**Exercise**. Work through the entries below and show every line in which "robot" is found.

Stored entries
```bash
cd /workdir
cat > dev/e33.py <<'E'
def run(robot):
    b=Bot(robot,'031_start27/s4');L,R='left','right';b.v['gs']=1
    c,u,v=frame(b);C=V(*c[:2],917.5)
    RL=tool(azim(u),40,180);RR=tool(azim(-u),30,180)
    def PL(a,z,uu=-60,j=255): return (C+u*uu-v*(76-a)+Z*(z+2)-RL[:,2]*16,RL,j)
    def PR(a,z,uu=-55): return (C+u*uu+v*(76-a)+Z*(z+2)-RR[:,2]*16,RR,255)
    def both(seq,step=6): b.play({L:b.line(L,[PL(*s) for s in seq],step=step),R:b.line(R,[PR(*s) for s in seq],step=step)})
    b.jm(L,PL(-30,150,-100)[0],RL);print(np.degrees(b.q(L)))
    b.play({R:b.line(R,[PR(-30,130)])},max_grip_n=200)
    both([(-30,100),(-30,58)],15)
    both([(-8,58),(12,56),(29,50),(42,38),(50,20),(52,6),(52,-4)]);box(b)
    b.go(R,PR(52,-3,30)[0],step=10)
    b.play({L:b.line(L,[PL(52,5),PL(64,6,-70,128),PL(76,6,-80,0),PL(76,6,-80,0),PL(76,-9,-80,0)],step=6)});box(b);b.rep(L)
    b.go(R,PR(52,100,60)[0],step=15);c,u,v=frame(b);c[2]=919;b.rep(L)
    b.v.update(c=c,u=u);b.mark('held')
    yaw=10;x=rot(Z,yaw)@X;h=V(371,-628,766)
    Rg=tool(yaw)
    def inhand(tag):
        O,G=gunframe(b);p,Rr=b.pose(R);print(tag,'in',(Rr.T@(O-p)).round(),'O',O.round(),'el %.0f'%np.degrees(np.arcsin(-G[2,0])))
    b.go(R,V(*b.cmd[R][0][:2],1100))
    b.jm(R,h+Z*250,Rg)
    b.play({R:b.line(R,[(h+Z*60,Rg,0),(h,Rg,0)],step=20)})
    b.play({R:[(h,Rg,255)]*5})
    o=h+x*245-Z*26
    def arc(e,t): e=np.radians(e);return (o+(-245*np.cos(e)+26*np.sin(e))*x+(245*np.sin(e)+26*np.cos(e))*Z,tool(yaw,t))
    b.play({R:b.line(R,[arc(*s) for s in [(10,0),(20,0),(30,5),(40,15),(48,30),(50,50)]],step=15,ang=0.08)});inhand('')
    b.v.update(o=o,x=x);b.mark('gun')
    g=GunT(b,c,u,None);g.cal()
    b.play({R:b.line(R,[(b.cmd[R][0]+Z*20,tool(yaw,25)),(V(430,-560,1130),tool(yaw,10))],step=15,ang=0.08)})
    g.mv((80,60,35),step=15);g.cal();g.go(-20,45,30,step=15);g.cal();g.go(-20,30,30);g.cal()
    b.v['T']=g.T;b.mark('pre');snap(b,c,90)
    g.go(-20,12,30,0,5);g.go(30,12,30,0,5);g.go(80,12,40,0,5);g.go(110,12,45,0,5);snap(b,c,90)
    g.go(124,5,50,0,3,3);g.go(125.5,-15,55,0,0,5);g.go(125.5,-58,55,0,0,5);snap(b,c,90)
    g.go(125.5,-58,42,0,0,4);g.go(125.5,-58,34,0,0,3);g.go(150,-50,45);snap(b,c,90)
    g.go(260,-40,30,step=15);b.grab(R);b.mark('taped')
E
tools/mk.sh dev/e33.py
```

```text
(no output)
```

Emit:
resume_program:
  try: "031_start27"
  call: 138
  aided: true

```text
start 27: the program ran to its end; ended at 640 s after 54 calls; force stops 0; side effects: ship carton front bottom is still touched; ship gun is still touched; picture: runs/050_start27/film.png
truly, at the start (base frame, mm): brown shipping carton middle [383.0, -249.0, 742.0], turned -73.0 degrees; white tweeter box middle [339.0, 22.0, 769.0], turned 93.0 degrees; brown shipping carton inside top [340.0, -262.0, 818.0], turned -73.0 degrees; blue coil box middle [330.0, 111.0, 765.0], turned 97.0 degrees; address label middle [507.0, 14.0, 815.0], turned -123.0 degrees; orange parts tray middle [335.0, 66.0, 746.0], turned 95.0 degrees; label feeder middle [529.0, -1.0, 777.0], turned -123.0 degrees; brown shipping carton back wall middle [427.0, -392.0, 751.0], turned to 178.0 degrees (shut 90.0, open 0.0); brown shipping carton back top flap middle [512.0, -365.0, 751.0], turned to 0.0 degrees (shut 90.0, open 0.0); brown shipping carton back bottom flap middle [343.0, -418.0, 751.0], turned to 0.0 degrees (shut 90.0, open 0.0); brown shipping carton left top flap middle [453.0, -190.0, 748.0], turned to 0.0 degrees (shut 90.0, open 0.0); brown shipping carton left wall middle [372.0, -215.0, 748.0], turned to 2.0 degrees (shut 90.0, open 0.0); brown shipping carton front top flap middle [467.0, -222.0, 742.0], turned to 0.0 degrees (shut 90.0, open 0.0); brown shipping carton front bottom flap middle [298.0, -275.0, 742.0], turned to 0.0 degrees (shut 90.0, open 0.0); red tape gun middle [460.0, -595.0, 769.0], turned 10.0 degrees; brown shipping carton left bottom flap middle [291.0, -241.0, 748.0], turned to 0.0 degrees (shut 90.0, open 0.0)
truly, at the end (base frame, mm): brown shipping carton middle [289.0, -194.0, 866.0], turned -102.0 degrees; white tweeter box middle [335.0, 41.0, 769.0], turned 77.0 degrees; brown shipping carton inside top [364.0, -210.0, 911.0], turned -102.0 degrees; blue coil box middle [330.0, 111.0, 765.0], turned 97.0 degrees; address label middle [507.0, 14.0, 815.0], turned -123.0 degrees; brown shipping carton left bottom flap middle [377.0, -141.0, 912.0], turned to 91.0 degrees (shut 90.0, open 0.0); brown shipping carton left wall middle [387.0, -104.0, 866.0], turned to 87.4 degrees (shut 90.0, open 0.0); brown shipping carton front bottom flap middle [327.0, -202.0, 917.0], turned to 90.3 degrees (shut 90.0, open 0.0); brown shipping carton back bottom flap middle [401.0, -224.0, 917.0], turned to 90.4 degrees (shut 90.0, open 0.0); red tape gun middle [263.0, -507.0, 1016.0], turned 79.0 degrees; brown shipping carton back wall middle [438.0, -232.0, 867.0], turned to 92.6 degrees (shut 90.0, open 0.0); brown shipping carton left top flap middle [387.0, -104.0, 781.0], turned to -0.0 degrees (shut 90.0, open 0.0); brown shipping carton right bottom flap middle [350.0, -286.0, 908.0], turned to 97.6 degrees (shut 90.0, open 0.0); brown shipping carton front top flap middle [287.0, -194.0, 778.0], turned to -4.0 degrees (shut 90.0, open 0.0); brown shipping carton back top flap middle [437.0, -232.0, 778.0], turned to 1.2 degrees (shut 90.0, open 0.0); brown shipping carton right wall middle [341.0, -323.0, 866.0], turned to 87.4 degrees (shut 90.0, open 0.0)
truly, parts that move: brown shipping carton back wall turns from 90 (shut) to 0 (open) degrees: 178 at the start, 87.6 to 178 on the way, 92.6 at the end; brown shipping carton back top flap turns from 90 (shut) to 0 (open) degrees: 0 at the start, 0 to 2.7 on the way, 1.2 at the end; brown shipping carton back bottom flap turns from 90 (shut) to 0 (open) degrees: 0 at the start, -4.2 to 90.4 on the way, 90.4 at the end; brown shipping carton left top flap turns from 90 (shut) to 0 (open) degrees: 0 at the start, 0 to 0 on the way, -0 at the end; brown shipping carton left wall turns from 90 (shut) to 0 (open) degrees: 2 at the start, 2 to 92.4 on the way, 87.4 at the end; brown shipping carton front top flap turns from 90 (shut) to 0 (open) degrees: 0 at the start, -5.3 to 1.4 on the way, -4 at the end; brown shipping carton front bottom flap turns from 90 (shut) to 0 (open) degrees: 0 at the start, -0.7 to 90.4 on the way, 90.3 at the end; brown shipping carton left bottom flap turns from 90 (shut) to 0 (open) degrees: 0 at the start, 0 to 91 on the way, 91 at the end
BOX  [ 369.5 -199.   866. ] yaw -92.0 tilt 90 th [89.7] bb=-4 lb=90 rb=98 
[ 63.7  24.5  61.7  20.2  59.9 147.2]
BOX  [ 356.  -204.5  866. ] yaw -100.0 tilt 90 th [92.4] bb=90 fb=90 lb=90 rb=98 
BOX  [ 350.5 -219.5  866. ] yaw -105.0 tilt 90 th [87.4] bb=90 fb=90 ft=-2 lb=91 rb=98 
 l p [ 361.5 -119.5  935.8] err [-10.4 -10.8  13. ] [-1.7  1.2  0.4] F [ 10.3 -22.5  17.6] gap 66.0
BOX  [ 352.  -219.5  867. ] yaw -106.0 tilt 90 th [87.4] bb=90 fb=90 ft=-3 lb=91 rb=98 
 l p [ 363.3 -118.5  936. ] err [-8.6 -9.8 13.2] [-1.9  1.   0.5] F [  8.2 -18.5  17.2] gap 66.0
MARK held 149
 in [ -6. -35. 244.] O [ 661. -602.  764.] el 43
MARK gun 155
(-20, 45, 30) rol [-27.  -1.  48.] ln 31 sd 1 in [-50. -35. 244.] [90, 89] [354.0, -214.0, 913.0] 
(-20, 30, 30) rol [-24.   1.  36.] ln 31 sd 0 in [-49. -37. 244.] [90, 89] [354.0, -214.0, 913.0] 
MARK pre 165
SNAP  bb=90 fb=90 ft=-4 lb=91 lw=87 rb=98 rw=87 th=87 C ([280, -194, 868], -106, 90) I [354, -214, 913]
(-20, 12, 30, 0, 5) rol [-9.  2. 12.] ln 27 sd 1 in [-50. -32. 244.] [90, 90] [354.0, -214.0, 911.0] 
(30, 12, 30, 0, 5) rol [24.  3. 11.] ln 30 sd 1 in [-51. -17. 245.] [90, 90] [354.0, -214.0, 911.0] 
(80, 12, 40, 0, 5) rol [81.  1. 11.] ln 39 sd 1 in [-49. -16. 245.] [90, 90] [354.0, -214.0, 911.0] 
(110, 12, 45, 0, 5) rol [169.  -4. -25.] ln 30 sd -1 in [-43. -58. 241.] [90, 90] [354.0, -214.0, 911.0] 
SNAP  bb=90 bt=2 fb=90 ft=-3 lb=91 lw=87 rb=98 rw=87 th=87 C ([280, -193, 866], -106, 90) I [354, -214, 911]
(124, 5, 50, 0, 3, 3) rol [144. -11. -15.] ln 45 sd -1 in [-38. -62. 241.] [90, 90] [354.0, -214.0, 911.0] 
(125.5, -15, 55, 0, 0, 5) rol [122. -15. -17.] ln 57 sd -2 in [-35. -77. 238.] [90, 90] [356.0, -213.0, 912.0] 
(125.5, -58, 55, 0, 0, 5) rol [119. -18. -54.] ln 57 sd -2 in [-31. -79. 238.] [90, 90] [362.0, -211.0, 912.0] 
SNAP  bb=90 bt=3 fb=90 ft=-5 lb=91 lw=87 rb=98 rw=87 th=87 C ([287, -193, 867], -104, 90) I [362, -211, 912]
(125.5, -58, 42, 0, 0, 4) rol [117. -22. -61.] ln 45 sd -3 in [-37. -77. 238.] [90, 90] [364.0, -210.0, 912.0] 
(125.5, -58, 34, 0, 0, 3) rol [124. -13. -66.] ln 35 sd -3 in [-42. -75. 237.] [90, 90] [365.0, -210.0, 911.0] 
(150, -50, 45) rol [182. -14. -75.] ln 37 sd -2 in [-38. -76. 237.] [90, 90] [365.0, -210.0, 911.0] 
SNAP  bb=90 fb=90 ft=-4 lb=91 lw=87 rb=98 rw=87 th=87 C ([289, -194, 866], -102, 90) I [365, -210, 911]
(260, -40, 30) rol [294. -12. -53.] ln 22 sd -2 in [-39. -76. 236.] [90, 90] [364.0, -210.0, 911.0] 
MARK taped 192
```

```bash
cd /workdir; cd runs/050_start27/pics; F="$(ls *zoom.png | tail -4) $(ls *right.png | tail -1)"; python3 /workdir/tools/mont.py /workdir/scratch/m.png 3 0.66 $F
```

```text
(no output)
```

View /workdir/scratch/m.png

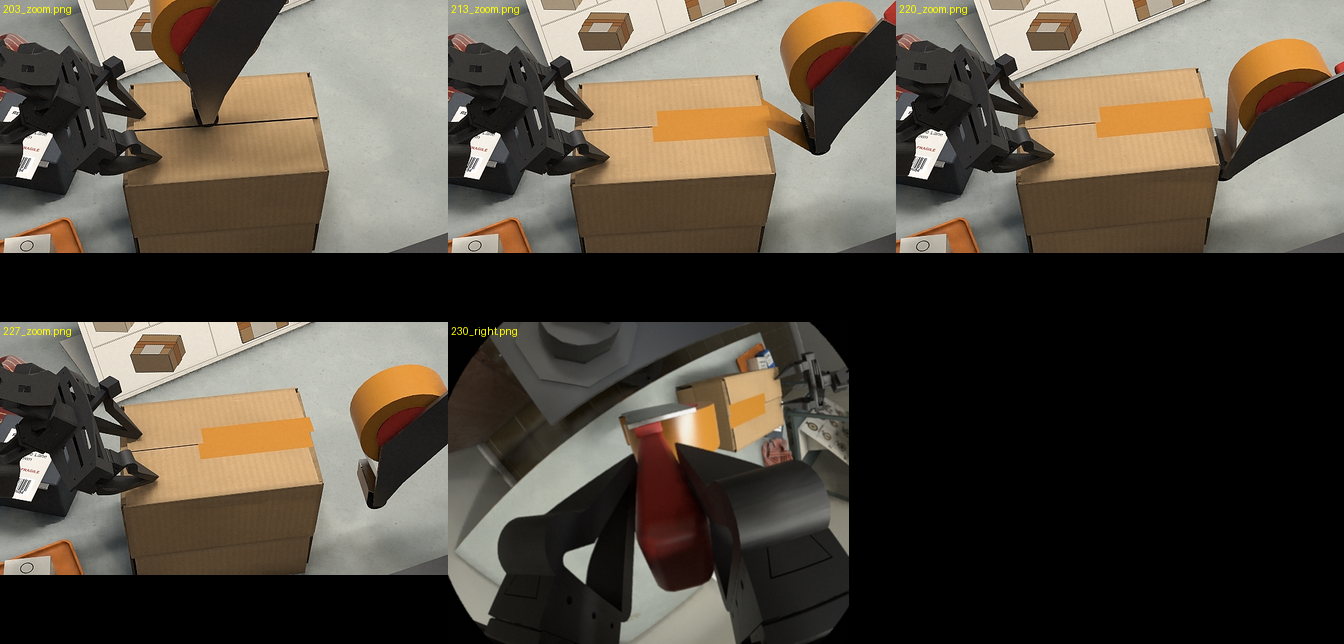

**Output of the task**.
def run(robot):
    b=Bot(robot,'031_start27/s4');L,R='left','right';b.v['gs']=1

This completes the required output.